Le seul critère qui reste à mon sens indiscutable est celui de la présence. Que l’on soit en couple ou pas, si le chien est complètement seul entre 8h et 19h tous les jours, cela n’en vaut pas la peine – mieux vaut attendre de pouvoir lui offrir le bonheur qu’il mérite.

***

Avez-vous (eu) un chien ? Ressentez-vous la même chose que moi ?
Sinon, est-ce une option que vous envisageriez peut-être un jour ?

64 commentaires

  1. Hello! Petite question (je sais pas si tu la verras) comment as-tu fais à habituer ton chien à rester seul dès petit ? et pour combien de temps le laisses-tu seul??
    Merciii

  2. Je commence tout juste à te suivre et j’adore ton style !
    Dans cet article, on retrouve quand même beaucoup de points applicables à une vie avec un chat (du moins un chat d’appartement). Si un chat peut très certainement mieux se débrouiller seul qu’un chien, la garde pendant les vacances restent le plus problématique pour moi et pour n’importe qui aimant voyager un minimum.

    Je suis déjà impatiente de lire ton article sur la vie avec un chat !

  3. Salut,
    Ton article m’a beaucoup plus.
    Je souhaite adopter un petit spitz nain depuis déjà presque 10 ans. Malheureusement, entre séjour à l’étranger études et travail en même temps je ne pouvais pas me le permettre.
    Aujourd’hui, je suis posée dans mon petit appartement (2.5 pièces) et j’ai mon travail à 100% fixe. Je me dis peut être que c’est le moment d’adopter un petit spitz. Mon oncle a trouvé un spitz en Slovaquie et je suis allée le voir. Il a 6 mois et étais peureuse.

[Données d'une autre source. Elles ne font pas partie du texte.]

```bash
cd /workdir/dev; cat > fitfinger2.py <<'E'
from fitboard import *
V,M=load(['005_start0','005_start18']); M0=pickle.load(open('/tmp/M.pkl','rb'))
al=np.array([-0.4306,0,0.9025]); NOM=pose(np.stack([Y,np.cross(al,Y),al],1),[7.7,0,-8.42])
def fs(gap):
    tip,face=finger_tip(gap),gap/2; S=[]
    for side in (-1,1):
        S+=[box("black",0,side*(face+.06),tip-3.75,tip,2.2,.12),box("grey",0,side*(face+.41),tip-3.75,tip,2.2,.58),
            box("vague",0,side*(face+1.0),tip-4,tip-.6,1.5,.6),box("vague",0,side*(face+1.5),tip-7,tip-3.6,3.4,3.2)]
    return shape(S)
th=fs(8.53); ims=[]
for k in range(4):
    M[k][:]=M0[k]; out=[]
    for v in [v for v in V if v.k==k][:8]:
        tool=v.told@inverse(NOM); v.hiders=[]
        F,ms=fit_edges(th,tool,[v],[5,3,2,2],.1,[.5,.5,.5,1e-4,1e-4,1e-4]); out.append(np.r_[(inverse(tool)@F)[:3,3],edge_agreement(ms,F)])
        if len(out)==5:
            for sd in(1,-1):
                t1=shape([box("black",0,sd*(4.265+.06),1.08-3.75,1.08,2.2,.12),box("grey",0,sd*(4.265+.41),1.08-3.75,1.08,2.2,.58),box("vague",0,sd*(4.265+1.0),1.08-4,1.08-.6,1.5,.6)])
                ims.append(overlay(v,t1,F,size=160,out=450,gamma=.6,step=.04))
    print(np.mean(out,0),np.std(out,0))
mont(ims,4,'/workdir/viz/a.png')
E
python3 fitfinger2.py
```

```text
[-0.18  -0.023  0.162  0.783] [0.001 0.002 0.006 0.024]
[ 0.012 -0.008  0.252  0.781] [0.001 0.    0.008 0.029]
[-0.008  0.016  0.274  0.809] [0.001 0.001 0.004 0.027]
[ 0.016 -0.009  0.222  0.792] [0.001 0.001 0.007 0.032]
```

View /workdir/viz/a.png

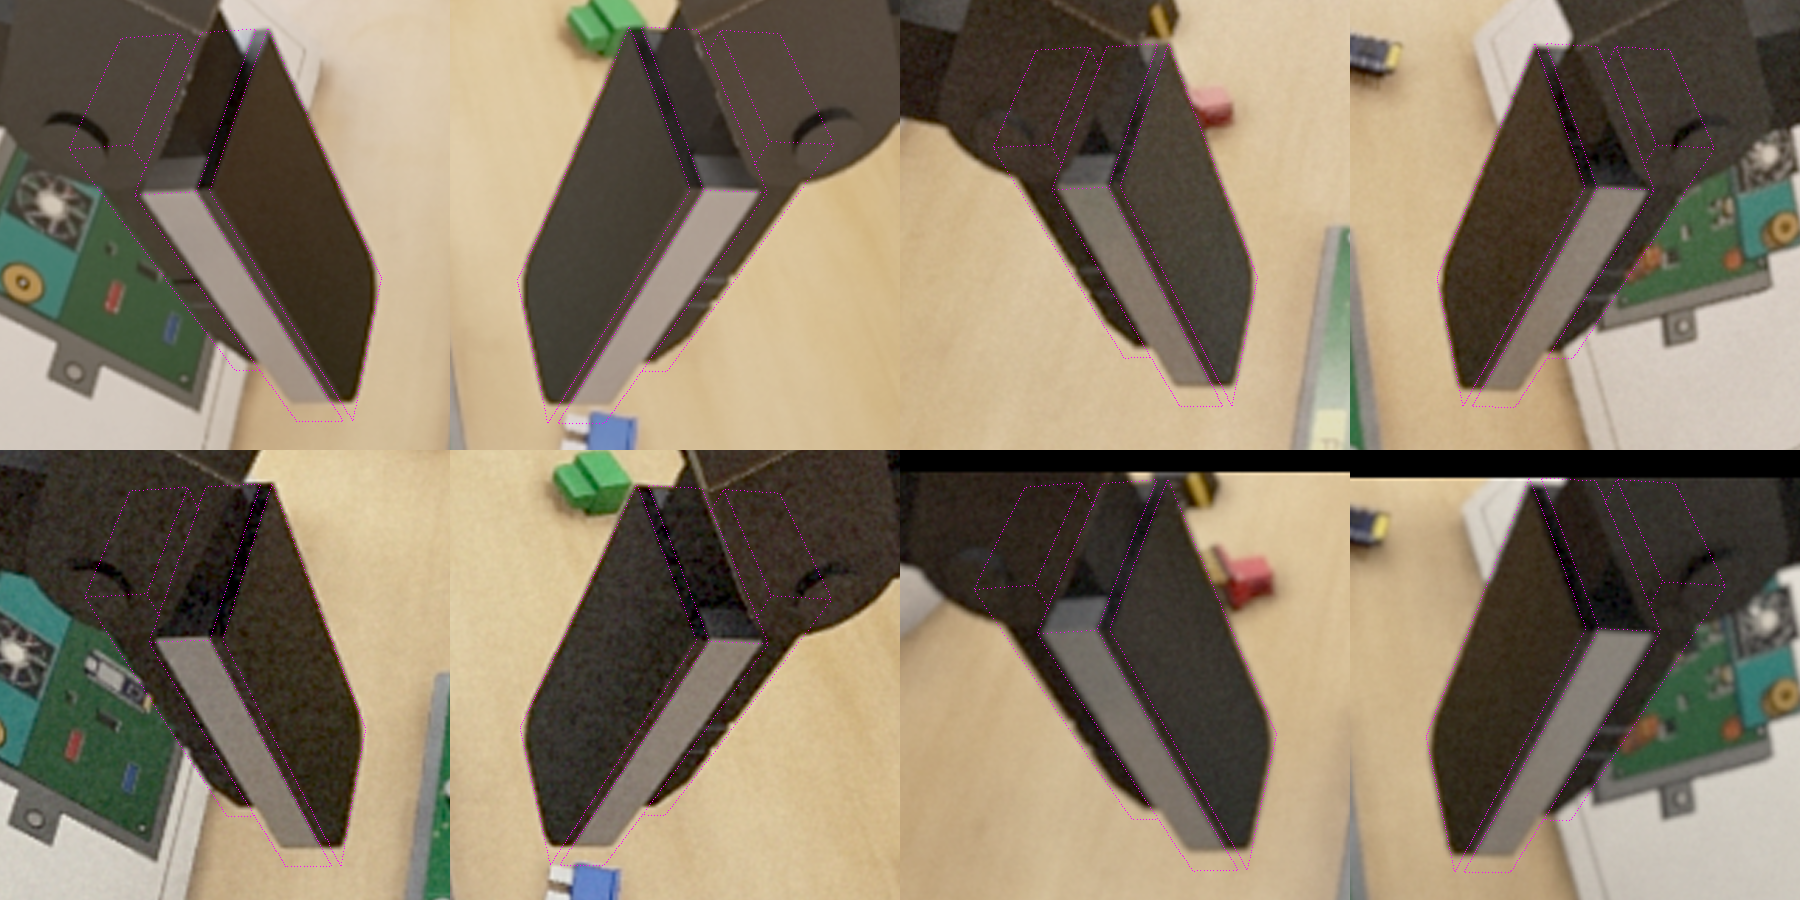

Je me pose un milliard de question, est-ce que j’arriverai à l’assumer, quelle charge de travail cela va représenter dans ma vie (sachant que j’étais habituée jusqu’ici au grâce mat les weekend)… en même temps je l’attends depuis tellement longtemps et je me sens aujourd’hui assez seule jai beaucoup d’amour à partager à mon futur petit bébé. Je dois donner une réponse rapidement mais je suis encore toujours en hésitation. Si je dis non j’ai vraiment peur de le regretter et si je le prends j’ai peur de ne pas assumer le changement de vie :( pourrais tu m’apporter ton conseil ?
    Merci beaucoup d’avance ^^

  4. Coucou,

    J’aimerais tellement avoir un chien… malheureusement, mon mode de vie et celui de mon conjoint ne le permettent pas encore :(
    Nous avons à la place deux petits cochons d’inde, qui vivent en cage mais font des sorties régulières dans l’appartement.
    Petite question, tu n’as pas parlé de l’entente de ton chien avec ton chat ? Est-ce que tout s’est bien passé au début ?

  5. Hello,

    Je consulte ce blog depuis longtemps et c’est en recherchant des informations sur le petsitting que je suis tombé sur cet article. Je ne m’attendais pas à retrouver des infos ici datant de 2017 !
    Moi qui pensais que c’était une tendance récente…

    J’ai deux beaux toutous et on est tellement à fond dedans qu’on à monté un site consacré aux chiens avec mon compagnon. Ce sont mes bébés mais pourquoi pas en accueillir un ou deux de temps en temps pour les vacances. Du coup je me penche sur le dogsitting.